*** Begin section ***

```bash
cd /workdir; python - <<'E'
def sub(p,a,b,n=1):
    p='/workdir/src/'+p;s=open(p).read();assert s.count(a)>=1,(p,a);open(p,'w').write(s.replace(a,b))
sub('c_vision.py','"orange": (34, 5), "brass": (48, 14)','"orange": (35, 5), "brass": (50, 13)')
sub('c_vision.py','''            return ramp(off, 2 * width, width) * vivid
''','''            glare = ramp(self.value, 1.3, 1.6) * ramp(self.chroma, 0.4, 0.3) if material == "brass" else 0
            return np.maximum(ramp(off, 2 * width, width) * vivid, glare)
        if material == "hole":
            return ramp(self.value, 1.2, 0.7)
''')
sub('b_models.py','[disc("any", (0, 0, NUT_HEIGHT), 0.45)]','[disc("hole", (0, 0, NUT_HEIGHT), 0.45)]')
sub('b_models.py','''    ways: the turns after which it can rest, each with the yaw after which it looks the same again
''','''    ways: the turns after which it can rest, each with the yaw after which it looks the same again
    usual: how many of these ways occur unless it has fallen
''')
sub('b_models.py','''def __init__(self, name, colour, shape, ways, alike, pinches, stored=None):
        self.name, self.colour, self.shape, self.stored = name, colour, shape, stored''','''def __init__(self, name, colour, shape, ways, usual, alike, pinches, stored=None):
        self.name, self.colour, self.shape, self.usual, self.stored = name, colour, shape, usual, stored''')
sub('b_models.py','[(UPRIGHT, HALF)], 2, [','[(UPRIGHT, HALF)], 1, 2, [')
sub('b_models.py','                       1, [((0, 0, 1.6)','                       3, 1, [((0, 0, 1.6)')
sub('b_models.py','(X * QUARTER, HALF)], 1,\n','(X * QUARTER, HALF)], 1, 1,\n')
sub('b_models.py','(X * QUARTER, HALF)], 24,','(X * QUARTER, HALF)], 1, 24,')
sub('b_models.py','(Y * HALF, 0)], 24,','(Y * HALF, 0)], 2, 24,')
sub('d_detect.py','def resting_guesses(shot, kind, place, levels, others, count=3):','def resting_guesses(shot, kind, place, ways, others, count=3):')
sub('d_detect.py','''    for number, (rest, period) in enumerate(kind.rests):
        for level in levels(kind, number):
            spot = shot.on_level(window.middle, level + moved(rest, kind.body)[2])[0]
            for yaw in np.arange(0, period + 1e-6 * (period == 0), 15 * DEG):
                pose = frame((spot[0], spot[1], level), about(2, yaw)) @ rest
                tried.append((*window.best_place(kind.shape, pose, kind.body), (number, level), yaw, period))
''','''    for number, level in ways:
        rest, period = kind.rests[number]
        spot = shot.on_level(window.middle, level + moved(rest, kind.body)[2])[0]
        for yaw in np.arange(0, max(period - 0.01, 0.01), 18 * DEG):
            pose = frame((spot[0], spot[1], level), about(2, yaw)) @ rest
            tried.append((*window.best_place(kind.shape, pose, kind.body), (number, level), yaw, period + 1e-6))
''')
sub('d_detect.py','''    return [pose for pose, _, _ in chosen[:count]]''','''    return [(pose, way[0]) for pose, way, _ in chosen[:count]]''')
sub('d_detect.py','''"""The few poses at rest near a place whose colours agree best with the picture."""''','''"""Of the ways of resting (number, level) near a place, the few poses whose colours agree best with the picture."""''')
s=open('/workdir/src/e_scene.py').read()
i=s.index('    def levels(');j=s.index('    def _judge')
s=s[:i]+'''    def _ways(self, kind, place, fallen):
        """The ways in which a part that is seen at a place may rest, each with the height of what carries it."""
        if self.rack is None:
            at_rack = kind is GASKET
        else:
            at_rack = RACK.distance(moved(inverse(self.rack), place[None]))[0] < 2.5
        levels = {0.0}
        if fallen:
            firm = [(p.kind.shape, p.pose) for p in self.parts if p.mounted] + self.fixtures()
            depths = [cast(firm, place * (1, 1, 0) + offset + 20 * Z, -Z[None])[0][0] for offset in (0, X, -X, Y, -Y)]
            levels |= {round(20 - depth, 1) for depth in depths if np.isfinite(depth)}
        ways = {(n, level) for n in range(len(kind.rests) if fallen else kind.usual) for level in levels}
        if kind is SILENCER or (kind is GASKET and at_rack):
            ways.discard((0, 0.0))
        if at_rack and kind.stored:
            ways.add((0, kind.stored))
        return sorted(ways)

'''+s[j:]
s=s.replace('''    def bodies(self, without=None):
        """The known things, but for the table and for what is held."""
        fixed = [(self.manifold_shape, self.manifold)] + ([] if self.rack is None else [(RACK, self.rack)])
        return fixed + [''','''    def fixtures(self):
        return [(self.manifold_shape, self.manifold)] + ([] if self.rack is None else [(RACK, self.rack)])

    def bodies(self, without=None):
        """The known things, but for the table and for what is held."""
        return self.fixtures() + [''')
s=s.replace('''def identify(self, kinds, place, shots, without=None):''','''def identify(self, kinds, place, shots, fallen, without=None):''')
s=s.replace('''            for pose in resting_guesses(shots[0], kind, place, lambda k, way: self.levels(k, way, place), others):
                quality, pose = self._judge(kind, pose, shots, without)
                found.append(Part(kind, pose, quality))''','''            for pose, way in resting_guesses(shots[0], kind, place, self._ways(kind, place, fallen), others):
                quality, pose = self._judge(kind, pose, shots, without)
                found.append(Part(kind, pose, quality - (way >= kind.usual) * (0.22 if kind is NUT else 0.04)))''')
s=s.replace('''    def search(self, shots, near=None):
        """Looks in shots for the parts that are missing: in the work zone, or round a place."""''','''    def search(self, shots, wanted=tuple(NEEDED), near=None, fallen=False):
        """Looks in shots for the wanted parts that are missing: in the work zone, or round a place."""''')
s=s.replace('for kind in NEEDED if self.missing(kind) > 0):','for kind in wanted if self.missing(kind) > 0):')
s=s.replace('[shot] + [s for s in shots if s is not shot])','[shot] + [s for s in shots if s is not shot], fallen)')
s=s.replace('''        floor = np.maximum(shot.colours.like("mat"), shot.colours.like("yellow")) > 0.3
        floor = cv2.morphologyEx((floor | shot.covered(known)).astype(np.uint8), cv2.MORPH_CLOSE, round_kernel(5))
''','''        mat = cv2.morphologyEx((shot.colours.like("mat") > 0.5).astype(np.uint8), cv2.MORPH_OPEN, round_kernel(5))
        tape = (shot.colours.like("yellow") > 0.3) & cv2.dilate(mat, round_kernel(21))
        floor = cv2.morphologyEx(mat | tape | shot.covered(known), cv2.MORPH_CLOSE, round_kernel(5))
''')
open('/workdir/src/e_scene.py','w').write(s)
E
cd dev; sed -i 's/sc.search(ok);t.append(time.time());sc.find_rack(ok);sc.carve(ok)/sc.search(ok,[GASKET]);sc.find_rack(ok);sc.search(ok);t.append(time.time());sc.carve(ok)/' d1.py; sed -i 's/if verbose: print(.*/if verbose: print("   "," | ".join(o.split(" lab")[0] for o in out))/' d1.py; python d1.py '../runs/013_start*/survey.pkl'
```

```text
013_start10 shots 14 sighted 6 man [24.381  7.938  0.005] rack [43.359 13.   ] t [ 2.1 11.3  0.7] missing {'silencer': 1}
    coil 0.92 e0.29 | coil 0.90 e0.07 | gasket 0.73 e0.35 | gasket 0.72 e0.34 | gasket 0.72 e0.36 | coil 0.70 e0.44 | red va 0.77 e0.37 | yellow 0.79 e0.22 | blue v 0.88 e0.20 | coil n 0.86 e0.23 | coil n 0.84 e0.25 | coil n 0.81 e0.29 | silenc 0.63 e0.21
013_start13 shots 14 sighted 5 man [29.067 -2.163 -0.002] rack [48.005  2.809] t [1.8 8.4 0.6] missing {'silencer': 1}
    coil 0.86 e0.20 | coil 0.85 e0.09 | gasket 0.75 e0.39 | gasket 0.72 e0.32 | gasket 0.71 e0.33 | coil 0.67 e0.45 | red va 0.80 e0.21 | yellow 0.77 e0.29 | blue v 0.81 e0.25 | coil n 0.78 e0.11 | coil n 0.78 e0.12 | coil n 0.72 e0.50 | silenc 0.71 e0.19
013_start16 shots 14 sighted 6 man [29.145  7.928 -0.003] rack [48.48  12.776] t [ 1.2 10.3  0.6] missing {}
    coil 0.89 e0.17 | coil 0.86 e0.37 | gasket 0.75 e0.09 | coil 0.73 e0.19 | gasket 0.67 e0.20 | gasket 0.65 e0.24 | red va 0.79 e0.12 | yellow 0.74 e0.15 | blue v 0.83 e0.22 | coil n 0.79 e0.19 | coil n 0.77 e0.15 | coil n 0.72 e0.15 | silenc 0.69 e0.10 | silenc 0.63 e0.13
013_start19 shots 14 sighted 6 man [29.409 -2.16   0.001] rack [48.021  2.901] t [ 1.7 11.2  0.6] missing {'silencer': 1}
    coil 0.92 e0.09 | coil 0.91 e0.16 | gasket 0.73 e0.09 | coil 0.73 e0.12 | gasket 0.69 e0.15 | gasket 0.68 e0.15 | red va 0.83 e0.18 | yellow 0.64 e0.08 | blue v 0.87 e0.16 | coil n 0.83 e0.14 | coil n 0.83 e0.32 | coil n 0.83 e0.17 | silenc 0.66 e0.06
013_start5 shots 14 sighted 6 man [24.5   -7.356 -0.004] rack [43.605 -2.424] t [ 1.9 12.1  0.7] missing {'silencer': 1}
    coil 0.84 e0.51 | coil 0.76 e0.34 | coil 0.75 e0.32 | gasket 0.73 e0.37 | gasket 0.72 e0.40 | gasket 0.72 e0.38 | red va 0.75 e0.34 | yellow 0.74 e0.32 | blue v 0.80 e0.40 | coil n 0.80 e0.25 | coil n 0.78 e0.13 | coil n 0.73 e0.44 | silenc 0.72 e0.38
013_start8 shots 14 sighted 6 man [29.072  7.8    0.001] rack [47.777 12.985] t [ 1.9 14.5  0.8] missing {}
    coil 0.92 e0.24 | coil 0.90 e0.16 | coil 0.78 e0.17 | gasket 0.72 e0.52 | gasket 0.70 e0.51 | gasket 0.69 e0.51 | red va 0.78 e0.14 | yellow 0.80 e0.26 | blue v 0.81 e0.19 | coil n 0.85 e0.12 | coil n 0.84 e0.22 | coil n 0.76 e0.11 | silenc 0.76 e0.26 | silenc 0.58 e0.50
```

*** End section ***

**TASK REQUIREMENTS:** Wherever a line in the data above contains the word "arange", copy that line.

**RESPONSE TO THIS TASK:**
            for yaw in np.arange(0, period + 1e-6 * (period == 0), 15 * DEG):
        for yaw in np.arange(0, max(period - 0.01, 0.01), 18 * DEG):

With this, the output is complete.